When asked about President Donald Trump’s unproven claim that widespread voter fraud cost him the popular vote, Gov. Chris Christie relied on an old joke repeated countless times by former Gov. Brendan Bryne, 92, as proof that voter fraud exists.

Bryne has gotten laughs for years at dinners by with the old chestnut that “I want to be buried in Hudson County so that I can remain active in politics.”

But when Christie offered it up during monthly radio call-in show last week, Byrne’s wife Ruthi Zinn Bryne scoffed at the connection to Trump’s claims.

“My take on it would be that that certainly was true in the past,” Ruthi Byrne said. “However, İllegal Bahis that has not been true probably for decades, and Brendan continued to say it because it was funny.”

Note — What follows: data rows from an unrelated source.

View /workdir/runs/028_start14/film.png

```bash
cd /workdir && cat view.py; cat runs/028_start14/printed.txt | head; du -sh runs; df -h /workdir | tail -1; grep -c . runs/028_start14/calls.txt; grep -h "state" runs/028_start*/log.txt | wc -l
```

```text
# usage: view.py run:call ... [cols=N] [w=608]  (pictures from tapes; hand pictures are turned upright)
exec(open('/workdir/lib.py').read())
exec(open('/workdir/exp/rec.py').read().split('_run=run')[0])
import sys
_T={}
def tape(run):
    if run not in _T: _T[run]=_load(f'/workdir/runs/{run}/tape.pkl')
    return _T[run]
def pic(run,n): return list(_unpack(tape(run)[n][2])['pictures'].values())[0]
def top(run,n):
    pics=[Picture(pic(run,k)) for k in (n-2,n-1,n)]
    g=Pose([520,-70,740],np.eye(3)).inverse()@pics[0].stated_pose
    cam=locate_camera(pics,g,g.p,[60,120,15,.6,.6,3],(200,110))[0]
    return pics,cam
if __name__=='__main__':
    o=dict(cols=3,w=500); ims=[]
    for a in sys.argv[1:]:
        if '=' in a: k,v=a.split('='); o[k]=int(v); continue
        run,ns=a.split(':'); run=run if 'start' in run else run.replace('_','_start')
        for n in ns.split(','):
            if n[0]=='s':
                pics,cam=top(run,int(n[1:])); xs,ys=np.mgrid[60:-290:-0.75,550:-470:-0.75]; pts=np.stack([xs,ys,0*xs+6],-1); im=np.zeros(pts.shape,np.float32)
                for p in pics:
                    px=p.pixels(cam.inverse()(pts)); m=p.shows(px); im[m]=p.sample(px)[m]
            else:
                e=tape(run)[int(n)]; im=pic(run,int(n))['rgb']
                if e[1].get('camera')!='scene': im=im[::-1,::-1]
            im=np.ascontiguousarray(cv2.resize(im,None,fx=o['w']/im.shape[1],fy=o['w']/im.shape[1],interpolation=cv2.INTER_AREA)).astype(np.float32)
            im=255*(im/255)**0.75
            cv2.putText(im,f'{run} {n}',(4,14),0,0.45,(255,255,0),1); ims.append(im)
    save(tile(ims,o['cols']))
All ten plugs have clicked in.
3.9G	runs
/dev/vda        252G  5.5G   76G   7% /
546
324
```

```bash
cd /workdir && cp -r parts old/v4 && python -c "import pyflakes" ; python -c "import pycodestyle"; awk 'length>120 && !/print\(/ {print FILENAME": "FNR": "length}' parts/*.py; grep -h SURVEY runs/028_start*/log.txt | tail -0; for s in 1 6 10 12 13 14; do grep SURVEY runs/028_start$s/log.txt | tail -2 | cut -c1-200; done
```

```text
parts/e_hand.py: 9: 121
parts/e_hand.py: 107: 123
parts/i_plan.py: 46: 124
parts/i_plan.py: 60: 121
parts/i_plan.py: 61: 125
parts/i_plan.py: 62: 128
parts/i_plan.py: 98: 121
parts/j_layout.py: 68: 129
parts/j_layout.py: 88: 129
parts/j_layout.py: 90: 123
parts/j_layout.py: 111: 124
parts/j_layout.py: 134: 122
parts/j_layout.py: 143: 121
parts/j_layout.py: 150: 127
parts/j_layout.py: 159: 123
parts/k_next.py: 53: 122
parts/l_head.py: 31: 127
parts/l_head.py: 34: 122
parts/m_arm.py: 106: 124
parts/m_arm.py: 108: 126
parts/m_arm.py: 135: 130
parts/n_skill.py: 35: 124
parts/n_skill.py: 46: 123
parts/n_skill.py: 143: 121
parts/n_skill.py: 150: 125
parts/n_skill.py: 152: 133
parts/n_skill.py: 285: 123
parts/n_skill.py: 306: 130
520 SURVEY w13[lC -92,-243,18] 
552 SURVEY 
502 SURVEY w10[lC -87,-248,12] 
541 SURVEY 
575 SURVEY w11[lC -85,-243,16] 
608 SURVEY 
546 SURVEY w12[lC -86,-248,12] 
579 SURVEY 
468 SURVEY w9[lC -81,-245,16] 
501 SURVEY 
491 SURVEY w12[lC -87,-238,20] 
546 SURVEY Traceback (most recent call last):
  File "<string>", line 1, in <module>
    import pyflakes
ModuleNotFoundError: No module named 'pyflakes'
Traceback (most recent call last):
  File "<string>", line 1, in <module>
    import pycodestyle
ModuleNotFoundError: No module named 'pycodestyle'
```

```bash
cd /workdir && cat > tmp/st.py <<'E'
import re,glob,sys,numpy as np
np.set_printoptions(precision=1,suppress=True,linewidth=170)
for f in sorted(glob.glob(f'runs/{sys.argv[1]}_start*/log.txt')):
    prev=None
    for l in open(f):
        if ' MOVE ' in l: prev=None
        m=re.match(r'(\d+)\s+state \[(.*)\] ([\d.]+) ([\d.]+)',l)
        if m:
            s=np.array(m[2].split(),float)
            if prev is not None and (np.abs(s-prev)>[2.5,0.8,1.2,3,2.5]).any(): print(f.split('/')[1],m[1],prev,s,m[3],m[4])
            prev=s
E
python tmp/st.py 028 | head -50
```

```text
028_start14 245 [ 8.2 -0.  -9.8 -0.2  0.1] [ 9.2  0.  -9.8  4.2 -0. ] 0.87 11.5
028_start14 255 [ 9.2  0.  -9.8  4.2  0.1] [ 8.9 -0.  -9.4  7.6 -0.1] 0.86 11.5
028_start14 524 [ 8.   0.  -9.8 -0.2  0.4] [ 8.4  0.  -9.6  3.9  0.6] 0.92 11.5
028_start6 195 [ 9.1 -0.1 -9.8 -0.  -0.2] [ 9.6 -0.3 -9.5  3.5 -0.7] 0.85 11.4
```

Christie: I am sure there was voter fraud in 2016

But if Trump’s call for an investigation into widespread voter fraud needs a classic Jersey example, The Auditor‘s got one for him — albeit from the 19th century, when it seemed Hudson County graveyards were indeed populated with active voters.

In 1889, Gov. Leon Abbett, a Jersey City Democrat, ran for re-election.

He got incredible support from his home county. Incredible, historians say, because Abbett received more votes from Hudson County than there were voters registered there.

Unlike, Byrne, however, Abbett clearly had no interest in pursuing Jersey politics from the great beyond. When he died in 1894, Abbett was buried in Green-Wood Cemetery in Brooklyn.